Domino Doom - perhaps the slowest port of Doom ever.
I want to see someone do this with ants, like Hex.
with grains of sugar? Actually a bug-based computer ought to be pretty doable. Ants are going to react the same way to the same stimulus. You're right, the world needs this, if only for the puns.
I made exactly this sort of thing a few years ago, although I made things run off of a NOT and an OR. The OR was directly identical to his. The NOT involved essentially a "true" signal (as described by a few people here) that went over a bridge. The other signal collapsed the bridge in a way that prevented the true signal from continuing. It turns out that in general there are serious timing issues that one needs to take into account when combining gates. The best method is to make highly snaking paths at certain points to make sure that the true signals always come in much later then any possible collapses. This works better than his method since one then just needs order of magnitude timing rather than nearly exact timing for some gates.
You also in practice need to make additional bridges so that paths can cross each other without interferring. In practice this was one of the most difficult things to do efficiently and reliably since dominos falling off a bridge can trigger the path below if one isn't careful.

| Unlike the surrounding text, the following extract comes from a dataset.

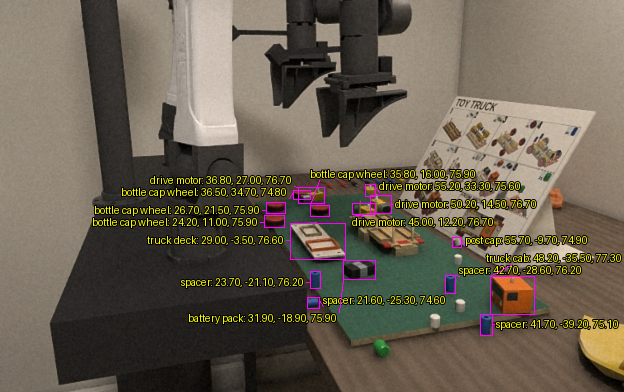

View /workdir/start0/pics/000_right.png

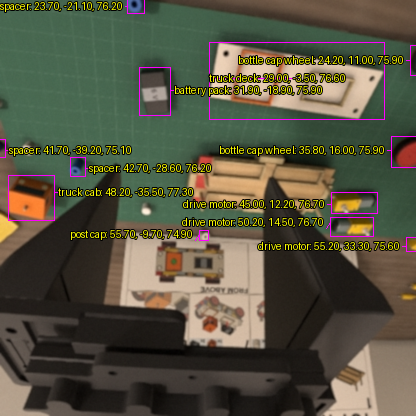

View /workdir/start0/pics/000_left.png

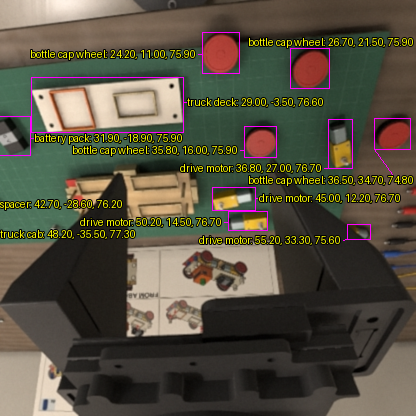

isnt the XOR gate cheating? i think he
got lucky with a race condition (?)
Sorta reminds me of this:
http://www.youtube.com/watch?v=n3wPBcmSb2U
Some dude at Portland State built an electromechanical computer out of relays. (There's actually a bunch of EM/relay computers on youtube/the internet if you look.)
XOR gate FTW!!!
I misread the title and thought it said, "Logic gates out of dummies."
I want to see the dummies!
Minor nit with the original post: they don't simulate logic gates, they are logic gates.
#16 Omnivore, #17 FNC, #18 Tonamel: If they were 2 nanometers you might have something. Tiny little things move a lot faster. Maybe reset them with static electricity. There are mechanical thingies being built with the same methods as electronic chips, so Moore's Law holds.